Pan Fry Method for the Chicken
- Prepare the chicken by patting it dry and cutting it into approximately 1" cubes.Prepare 2 large bowls. In one bowl crack a single egg and whisk. In the second bowl combine all ingredients for the breading.If pan frying, prepare a plate lined with paper towel to soak up any excess oil after frying.
- Heat pan on low-medium meat (level 3 on electric range) until it sizzles when you trickle a little water on it.
- Add cubed chicken into the egg bowl and mix thoroughly to coat.
- Using either your fingers or a fork transfer the chicken 1 piece at a time into the breading mixture bowl. Coat chicken with the breading. I like to use my hands so I can be gentle and make sure the chicken is coated well. Repeat with all chicken. TIP: Use one hand to remove chicken from egg, and the other to coat with flour to keep 1 hand for dry mix and 1 hand for wet.

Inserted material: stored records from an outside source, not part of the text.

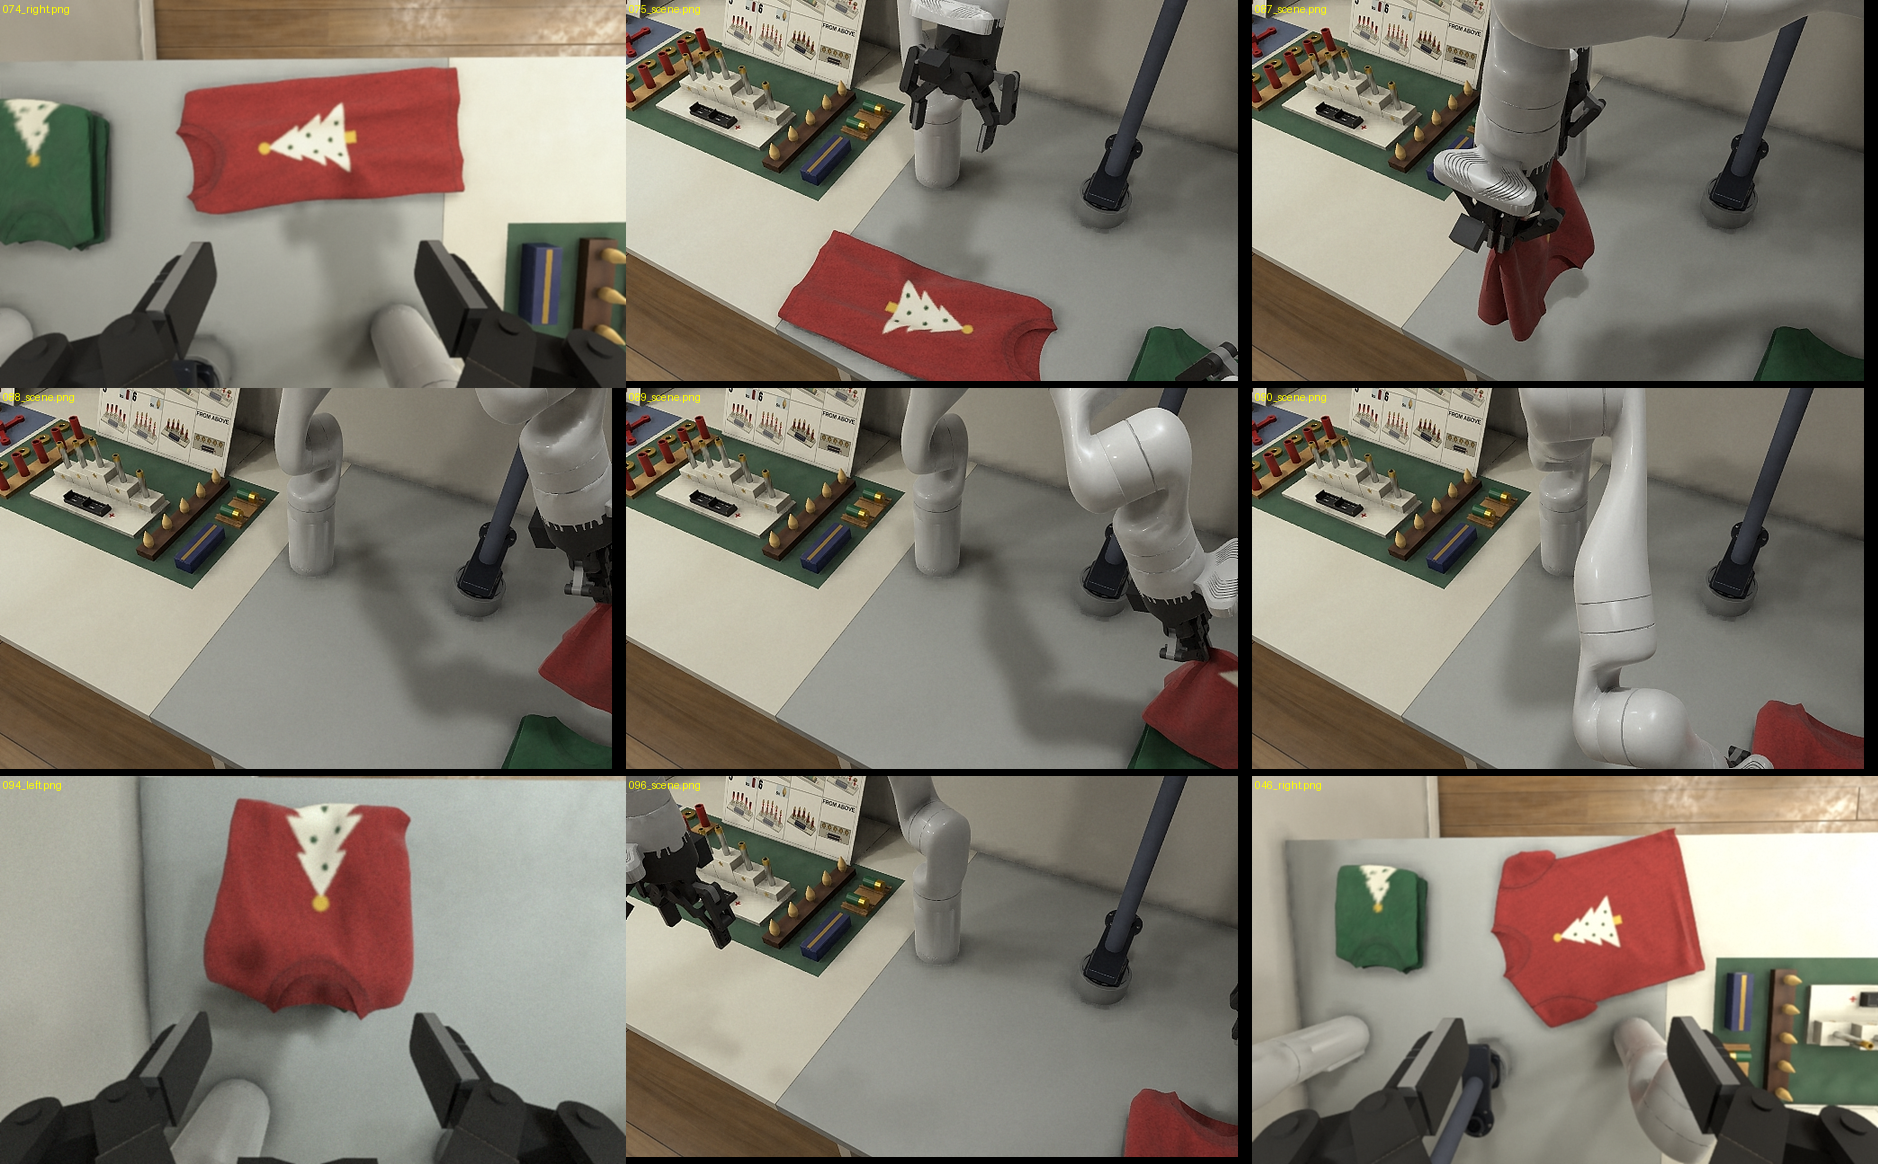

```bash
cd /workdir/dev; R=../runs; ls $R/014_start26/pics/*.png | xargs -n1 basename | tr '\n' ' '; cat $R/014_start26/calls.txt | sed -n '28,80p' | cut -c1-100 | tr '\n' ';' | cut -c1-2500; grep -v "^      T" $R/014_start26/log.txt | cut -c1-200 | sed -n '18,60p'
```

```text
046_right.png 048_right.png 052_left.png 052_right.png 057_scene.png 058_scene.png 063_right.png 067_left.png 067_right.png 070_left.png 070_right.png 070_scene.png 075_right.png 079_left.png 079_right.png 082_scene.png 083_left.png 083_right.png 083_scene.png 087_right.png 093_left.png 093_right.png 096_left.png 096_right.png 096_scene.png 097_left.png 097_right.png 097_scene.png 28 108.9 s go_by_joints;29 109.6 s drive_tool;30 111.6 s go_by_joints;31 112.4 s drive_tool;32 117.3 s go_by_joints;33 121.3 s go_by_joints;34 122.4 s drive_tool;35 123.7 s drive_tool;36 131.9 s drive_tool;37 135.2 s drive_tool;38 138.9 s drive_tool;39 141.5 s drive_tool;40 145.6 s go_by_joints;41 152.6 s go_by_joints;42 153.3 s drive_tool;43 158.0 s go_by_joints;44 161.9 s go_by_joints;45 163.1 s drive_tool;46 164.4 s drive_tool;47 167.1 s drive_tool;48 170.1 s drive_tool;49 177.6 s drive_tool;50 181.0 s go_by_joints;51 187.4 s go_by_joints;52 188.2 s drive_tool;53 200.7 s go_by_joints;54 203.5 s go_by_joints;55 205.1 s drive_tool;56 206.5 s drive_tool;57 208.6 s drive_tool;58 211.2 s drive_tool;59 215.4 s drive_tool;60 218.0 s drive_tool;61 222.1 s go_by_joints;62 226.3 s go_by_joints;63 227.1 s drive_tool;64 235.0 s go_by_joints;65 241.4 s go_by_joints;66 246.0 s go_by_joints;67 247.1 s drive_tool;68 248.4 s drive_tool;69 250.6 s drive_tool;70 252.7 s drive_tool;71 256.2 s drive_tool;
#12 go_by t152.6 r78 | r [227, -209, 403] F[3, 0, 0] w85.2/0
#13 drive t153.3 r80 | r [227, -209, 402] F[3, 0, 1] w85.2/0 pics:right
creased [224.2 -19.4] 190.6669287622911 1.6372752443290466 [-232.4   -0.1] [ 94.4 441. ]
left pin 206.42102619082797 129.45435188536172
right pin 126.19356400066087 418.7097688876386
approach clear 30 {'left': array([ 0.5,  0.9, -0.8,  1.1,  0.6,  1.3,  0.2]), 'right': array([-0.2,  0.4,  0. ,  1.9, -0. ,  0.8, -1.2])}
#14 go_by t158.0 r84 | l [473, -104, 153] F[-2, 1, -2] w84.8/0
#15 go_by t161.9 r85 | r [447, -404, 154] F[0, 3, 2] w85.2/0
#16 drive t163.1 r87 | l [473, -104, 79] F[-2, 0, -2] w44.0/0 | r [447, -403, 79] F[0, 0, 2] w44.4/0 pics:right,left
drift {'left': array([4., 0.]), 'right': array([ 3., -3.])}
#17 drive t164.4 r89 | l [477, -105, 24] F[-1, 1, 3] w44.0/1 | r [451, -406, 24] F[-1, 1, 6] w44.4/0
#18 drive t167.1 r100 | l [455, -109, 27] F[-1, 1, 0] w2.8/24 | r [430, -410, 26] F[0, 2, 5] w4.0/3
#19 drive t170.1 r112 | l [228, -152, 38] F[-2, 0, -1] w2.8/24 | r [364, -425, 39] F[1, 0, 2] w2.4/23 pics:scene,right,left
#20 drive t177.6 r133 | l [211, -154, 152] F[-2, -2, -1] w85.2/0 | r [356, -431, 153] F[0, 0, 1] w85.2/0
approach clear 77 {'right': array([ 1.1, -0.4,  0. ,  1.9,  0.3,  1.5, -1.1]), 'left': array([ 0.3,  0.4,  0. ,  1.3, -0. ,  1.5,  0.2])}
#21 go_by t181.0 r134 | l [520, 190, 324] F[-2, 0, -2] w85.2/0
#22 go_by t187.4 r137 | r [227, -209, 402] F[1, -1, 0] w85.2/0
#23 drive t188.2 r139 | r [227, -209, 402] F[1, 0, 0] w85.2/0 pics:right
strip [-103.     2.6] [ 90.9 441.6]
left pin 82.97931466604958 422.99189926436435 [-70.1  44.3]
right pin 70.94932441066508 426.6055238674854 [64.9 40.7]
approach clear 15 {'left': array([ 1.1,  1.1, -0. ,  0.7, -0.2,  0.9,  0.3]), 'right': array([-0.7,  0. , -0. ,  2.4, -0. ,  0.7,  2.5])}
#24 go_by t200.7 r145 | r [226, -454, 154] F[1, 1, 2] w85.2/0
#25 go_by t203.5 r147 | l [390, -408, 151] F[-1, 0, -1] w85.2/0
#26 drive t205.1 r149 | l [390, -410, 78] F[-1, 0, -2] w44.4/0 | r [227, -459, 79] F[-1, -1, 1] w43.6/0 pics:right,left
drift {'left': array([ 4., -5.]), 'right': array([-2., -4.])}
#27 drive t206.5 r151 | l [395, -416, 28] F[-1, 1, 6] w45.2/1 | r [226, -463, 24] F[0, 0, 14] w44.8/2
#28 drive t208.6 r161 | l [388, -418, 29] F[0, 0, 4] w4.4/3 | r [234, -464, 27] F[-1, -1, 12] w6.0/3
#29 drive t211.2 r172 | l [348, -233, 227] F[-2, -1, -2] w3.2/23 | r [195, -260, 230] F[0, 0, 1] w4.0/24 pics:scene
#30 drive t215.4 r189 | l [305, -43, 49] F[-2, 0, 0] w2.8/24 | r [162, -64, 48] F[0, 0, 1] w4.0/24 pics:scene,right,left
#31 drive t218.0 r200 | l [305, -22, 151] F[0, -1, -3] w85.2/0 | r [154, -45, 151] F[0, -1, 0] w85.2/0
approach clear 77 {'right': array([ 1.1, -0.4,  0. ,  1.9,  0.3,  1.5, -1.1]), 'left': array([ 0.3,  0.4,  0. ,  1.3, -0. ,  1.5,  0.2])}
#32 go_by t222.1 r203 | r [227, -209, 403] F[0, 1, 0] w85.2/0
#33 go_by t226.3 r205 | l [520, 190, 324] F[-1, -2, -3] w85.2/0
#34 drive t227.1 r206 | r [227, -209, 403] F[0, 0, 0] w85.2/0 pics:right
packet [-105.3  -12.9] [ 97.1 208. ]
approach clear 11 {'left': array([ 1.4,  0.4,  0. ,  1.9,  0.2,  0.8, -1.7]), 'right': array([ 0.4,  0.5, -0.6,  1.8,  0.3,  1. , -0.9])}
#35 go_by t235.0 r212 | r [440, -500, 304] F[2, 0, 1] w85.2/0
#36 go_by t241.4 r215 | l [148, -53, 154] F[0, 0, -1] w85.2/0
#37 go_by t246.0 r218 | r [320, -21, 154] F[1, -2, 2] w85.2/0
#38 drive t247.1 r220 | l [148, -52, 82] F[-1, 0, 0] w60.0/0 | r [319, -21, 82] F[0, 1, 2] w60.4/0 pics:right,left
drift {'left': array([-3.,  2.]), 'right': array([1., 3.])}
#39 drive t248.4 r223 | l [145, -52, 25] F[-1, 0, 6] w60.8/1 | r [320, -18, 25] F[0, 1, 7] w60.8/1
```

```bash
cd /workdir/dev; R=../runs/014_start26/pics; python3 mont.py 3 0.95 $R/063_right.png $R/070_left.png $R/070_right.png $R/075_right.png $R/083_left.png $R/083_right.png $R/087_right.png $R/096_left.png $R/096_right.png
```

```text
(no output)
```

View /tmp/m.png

- Once the pan is hot, transfer the chicken pieces 1 at a time onto the pan and cover. Pan fry for 4-5 minutes until golden brown then flip using metal tongs.After another 4-5 minutes on second side, transfer nuggets to the plate covered in paper towel to absorb excess oil.(note) You might need to pan fry them in 2 batches so they're not crowded.
- Scrap excess breading off your skillet and return chicken nuggets to the skills along with the sauce. Heat on low-medium heat until sauce is heated through. Sprinkle toasted sesame seeds on top and serve with rice or noodles and a vegetable of you choice!